McConnell repeatedly asked for an even shorter renewal of current law, ticking down days from June 8 to June 2. But Paul and other opponents of the post-Sept. 11 law objected each time.

Officials say they will lose valuable surveillance tools if the Senate fails to go along with the House. But key Republican senators, including McConnell, oppose the House approach.

In the near term, the Justice Department has said the NSA would begin winding down its collection of domestic calling records this week if the Senate fails to act because the collection takes time to halt.

At issue is a section of the Patriot Act, Section 215, used by the government to justify secretly collecting the “to and from” information about nearly every American landline telephone call.

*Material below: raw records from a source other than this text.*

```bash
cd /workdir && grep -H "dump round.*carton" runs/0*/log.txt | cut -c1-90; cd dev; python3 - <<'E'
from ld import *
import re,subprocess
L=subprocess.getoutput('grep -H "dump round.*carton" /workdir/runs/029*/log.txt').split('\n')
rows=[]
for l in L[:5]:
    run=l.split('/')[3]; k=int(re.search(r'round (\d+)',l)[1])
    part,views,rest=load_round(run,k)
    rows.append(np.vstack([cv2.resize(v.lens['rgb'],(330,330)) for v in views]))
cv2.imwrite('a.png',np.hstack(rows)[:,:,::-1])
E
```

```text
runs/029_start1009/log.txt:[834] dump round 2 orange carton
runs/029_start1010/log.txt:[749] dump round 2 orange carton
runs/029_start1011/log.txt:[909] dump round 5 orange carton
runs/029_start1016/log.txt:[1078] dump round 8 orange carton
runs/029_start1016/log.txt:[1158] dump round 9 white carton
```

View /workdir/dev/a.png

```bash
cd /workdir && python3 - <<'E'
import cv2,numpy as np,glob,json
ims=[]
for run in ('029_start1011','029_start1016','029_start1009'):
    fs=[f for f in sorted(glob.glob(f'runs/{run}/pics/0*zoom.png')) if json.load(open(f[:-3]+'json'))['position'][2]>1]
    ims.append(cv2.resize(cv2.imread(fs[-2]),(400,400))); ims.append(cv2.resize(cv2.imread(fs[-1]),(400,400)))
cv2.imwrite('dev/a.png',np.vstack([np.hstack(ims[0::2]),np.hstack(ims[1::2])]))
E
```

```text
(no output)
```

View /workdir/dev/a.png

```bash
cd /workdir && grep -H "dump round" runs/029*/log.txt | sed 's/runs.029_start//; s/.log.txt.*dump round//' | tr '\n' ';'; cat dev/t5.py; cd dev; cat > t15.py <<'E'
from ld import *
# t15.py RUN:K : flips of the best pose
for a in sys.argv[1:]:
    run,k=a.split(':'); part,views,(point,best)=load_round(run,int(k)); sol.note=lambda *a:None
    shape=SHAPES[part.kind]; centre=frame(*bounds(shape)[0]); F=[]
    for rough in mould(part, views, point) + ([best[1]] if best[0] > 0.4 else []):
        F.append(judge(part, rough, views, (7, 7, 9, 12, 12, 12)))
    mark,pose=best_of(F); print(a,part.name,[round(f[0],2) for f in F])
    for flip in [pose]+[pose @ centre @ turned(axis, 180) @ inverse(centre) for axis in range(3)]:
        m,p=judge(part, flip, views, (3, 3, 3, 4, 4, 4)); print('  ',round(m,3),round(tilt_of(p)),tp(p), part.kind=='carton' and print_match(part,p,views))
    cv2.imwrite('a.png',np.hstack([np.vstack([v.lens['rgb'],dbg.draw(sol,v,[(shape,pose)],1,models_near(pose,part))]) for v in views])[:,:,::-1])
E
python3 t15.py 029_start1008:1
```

For technical and bureaucratic reasons, the program was not collecting a large chunk of mobile calling records, which made it less effective as fewer people continued to use landlines.

When former NSA contractor Edward Snowden revealed the program in 2013, many Americans were outraged that NSA had their calling records. President Barack Obama ultimately announced a plan similar to the USA Freedom Act and asked Congress to pass it.

He said the plan would preserve the NSA’s ability to hunt for domestic connections to international plots without having an intelligence agency hold millions of Americans’ private records.

Since it gave the government extraordinary powers, Section 215 of the Patriot Act was designed to expire at midnight on May 31 unless Congress renews it.

Under the USA Freedom Act, the government would transition over six months to a system under which it queries the phone companies with known terrorists’ numbers to get back a list of numbers that had been in touch with a terrorist number.

But if Section 215 expires without replacement, the government would lack the blanket authority to conduct those searches.

There would be legal methods to hunt for connections in U.S. phone records to terrorists, said current and former U.S. officials who spoke on condition of anonymity because they were not authorized to discuss the matter publicly. But those methods would not be applicable in every case.

Far less attention has been paid to two other surveillance authorities that expire as well. One makes it easier for the FBI to track “lone wolf” terrorism suspects who have no connection to a foreign power, and another allows the government to eavesdrop on suspects who continuously discard their cellphones in an effort to avoid surveillance.